DESIGNAÇÃO DE S.EXA. PARA REPRESENTAR O SENADO FEDERAL NA CONFERENCIA DE CUPULA, ORGANIZADA PELA FAO, A SER REALIZADA EM ROMA ITALIA NO PERIODO DE 13 A 17 DE NOVEMBRO DO CORRENTE, OBJETIVANDO A DISCUSSÃO SOBRE A FOME E A MISERIA NO MUNDO. DEFENDENDO A TESE DA ELIMINAÇÃO DOS SUBSIDIOS A PRODUTOS AGRICOLAS PRATICADOS PELOS PAISES DESENVOLVIDOS O QUE PERMITIRIA AOS PAISES EM DESENVOLVIMENTO COMPETITIVIDADE NO MERCADO DE COMMODITIES. NECESSIDADE DE UMA POLITICA ESPECIAL DE APOIO A PEQUENA PROPRIEDADE.

Autor
Osmar Dias (S/PARTIDO - Sem Partido/PR)
Nome completo: Osmar Fernandes Dias
Casa
Senado Federal
Tipo
Discurso
Resumo por assunto
POLITICA SOCIAL.:
  • DESIGNAÇÃO DE S.EXA. PARA REPRESENTAR O SENADO FEDERAL NA CONFERENCIA DE CUPULA, ORGANIZADA PELA FAO, A SER REALIZADA EM ROMA ITALIA NO PERIODO DE 13 A 17 DE NOVEMBRO DO CORRENTE, OBJETIVANDO A DISCUSSÃO SOBRE A FOME E A MISERIA NO MUNDO. DEFENDENDO A TESE DA ELIMINAÇÃO DOS SUBSIDIOS A PRODUTOS AGRICOLAS PRATICADOS PELOS PAISES DESENVOLVIDOS O QUE PERMITIRIA AOS PAISES EM DESENVOLVIMENTO COMPETITIVIDADE NO MERCADO DE COMMODITIES. NECESSIDADE DE UMA POLITICA ESPECIAL DE APOIO A PEQUENA PROPRIEDADE.
Publicação
Publicação no DSF de 07/11/1996 - Página 18168
Assunto
Outros > POLITICA SOCIAL.
Indexação
  • DESIGNAÇÃO, ORADOR, REPRESENTAÇÃO, SENADO, CONFERENCIA INTERNACIONAL, DISCUSSÃO, FOME, MISERIA, MUNDO.
  • NECESSIDADE, DEFESA, INTERESSE, PAIS SUBDESENVOLVIDO, CONFERENCIA INTERNACIONAL, ESPECIFICAÇÃO, BRASIL, REDUÇÃO, FINANCIAMENTO, SUBSIDIOS, PRIMEIRO MUNDO, SETOR PRIMARIO, GARANTIA, AUMENTO, PARTICIPAÇÃO, MERCADO INTERNACIONAL, DESENVOLVIMENTO ECONOMICO.
  • INEFICACIA, PROGRAMA, COMBATE, FOME, MISERIA, PAIS, NECESSIDADE, POLITICA, APOIO, PEQUENA PROPRIEDADE, ZONA RURAL.

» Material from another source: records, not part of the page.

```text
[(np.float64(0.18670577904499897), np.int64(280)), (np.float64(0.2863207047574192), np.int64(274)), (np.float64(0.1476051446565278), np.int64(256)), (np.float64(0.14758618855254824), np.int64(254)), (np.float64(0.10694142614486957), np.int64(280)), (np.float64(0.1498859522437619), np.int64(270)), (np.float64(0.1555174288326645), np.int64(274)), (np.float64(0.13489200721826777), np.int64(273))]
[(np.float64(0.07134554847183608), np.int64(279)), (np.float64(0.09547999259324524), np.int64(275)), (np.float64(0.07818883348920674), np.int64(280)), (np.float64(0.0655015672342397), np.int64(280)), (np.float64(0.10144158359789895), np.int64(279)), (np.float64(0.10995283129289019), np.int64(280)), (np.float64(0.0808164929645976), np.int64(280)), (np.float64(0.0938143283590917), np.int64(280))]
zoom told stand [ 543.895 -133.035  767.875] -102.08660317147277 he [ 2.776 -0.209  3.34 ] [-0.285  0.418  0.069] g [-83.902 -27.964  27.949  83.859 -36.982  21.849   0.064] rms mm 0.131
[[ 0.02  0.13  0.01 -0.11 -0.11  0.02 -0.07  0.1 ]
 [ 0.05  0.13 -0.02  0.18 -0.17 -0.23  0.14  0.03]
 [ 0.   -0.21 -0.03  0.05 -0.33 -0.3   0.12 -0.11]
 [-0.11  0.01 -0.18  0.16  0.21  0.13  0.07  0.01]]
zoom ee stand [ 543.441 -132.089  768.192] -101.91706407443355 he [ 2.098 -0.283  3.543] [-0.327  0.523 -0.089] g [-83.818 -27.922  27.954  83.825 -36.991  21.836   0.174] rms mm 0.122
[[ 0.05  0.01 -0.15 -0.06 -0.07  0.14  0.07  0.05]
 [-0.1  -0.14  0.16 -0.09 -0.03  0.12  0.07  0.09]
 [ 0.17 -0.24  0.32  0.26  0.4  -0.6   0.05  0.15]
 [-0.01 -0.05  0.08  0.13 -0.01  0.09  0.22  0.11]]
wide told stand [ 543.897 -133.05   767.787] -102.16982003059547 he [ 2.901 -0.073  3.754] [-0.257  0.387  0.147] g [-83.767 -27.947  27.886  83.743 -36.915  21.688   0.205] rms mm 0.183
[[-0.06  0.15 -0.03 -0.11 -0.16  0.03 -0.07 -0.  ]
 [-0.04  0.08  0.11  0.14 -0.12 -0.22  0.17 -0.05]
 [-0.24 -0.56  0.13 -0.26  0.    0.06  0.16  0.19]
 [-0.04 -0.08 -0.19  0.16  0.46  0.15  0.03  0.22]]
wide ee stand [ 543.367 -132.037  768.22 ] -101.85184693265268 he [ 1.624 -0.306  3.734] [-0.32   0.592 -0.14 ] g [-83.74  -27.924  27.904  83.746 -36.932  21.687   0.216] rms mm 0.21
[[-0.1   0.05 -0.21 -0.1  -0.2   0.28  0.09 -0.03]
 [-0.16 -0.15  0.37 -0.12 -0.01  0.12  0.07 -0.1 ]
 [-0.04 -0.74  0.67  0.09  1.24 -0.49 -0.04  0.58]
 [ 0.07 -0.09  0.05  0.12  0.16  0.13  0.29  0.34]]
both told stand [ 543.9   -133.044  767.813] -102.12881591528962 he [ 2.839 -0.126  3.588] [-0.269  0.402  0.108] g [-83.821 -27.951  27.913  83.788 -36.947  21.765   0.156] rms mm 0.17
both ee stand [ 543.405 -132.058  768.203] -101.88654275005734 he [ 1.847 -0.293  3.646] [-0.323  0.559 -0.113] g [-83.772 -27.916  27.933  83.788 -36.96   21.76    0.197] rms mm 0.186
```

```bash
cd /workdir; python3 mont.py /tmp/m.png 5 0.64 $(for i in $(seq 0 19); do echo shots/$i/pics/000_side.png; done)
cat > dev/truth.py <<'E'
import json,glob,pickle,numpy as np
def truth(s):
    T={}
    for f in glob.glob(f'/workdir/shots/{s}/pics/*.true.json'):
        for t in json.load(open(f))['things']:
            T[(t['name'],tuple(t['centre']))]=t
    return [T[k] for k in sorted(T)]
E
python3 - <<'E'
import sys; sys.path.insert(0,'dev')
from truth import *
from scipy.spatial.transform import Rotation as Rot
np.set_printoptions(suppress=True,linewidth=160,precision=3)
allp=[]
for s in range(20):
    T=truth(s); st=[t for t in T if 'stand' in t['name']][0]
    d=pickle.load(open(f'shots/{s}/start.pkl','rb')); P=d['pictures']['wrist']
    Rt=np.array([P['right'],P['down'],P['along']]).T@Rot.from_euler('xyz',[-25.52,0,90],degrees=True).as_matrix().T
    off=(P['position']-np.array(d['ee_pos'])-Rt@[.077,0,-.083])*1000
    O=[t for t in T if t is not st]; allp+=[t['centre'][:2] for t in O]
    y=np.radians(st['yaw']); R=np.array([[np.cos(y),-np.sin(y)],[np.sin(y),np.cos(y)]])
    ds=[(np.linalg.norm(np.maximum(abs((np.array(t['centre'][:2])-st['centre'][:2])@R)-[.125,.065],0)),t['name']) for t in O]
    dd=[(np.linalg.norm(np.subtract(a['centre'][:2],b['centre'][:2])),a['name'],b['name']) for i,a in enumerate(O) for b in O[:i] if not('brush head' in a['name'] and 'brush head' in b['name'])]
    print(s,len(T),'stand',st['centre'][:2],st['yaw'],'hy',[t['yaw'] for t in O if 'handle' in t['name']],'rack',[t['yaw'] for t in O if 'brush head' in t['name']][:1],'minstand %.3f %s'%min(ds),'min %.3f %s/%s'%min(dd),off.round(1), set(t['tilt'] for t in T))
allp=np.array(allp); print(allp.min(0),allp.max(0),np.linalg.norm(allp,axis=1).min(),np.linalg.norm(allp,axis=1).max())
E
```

O SR. OSMAR DIAS (-PR. Pronuncia o seguinte discurso. Sem revisão do orador.) - Sr. Presidente, Srªs e Srs. Senadores, volto a abordar um assunto de extrema relevância. Há 15 dias, iniciei, desta tribuna, um pronunciamento, tratando de uma questão de extrema importância para o Governo brasileiro, para o nosso País e, com certeza, para todos os países. Tive a honra de ter sido designado pelo Presidente da Comissão de Relações Exteriores e Defesa Nacional, Senador Antonio Carlos Magalhães e pelo Presidente do Senado, José Sarney, para representar o Senado Federal na Conferência de Cúpula que ocorrerá do dia 13 ao dia 17 deste mês em Roma.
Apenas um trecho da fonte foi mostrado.